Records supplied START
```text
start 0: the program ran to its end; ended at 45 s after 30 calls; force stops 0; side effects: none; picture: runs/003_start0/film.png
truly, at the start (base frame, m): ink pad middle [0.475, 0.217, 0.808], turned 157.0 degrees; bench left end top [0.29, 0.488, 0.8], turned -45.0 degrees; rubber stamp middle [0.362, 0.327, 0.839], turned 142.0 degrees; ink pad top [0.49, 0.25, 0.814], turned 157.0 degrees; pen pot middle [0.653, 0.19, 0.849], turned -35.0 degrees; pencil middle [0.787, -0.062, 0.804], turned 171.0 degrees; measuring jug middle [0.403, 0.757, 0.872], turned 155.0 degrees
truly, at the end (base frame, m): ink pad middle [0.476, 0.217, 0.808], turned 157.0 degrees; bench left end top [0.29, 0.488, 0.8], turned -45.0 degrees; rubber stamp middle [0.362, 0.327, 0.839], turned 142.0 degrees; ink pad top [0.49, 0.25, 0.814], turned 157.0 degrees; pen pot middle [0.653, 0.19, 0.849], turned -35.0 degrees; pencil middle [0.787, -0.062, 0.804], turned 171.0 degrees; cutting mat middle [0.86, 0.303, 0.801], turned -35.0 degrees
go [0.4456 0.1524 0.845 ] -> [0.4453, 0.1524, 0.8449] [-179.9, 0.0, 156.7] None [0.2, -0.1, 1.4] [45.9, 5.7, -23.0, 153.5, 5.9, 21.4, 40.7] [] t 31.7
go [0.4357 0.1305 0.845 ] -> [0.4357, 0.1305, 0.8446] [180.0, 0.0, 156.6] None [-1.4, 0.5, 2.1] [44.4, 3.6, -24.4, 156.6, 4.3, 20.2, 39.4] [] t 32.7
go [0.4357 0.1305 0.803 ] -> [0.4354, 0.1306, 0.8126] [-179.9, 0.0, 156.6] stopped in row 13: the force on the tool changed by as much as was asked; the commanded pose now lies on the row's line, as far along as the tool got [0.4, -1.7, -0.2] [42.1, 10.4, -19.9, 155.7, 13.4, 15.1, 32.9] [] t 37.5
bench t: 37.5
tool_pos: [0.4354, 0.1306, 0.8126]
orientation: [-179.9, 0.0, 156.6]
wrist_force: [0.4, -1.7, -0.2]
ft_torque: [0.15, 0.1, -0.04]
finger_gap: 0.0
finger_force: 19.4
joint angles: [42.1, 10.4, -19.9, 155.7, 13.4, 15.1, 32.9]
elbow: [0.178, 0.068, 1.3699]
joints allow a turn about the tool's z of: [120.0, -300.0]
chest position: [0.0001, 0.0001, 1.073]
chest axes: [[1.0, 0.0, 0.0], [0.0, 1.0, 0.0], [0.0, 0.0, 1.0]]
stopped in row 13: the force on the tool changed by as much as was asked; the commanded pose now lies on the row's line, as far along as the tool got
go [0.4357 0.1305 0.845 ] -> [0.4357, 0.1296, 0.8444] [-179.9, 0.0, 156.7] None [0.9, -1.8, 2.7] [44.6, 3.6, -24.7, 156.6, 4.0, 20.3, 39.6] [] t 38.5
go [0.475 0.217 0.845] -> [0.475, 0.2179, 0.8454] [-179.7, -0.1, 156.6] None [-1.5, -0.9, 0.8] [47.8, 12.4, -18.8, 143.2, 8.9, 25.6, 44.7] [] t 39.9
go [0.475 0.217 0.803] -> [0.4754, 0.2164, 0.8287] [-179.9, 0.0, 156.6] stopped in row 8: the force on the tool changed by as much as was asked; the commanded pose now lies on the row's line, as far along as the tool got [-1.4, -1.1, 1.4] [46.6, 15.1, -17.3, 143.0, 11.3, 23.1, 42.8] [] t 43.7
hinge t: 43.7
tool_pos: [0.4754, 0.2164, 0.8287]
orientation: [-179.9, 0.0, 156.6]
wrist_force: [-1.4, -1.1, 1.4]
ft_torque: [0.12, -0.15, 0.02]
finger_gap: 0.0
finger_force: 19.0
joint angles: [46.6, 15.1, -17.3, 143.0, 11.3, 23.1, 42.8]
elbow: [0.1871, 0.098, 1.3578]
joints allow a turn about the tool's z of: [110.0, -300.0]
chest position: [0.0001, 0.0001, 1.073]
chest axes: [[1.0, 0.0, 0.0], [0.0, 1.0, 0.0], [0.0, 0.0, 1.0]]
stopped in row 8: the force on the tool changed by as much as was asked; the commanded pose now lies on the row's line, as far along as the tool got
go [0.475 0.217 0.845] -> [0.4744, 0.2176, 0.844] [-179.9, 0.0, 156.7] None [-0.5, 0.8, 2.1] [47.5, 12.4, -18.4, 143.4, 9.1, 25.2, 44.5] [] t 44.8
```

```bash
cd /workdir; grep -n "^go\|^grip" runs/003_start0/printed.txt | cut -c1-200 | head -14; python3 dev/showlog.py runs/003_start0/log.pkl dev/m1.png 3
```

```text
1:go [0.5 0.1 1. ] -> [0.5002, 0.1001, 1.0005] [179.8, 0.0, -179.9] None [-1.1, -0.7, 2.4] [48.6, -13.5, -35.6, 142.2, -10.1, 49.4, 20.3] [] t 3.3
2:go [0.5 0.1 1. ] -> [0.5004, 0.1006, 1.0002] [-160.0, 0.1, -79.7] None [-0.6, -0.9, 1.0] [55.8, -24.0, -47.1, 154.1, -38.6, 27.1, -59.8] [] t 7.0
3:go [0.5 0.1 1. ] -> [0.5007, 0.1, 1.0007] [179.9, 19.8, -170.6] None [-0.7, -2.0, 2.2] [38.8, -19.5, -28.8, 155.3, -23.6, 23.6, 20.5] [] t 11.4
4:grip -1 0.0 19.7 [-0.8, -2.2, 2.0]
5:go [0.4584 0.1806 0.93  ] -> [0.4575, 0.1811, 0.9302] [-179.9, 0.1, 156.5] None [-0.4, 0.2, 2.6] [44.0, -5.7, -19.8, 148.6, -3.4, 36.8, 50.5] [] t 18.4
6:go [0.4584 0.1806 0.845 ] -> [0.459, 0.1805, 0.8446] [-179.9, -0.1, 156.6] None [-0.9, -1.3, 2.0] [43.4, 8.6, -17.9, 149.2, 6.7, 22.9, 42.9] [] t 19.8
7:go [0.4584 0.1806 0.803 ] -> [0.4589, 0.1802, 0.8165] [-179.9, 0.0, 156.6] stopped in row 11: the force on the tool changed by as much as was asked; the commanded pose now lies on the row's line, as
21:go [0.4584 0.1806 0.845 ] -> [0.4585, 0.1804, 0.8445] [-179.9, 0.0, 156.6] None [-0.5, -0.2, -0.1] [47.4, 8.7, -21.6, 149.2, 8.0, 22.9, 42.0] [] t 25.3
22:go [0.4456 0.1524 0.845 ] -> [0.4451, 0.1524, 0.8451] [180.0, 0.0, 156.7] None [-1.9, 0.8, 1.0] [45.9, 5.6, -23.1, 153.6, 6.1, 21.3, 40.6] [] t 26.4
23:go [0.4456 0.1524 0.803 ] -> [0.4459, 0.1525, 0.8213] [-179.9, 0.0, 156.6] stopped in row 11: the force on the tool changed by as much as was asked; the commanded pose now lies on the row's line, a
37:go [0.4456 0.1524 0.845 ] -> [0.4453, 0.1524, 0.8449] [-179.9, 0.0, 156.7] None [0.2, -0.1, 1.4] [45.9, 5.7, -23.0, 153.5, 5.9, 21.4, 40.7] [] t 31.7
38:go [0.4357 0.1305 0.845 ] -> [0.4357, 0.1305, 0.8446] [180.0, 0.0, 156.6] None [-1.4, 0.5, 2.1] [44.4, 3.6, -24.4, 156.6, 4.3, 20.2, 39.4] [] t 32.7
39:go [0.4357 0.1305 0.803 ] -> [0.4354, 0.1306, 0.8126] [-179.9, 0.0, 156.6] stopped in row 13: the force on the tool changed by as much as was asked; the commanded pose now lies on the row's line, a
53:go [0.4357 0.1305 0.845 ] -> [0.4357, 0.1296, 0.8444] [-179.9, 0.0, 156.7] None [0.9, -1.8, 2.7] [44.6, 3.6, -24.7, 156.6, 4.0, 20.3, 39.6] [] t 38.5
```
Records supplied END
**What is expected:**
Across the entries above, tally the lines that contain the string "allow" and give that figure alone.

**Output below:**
2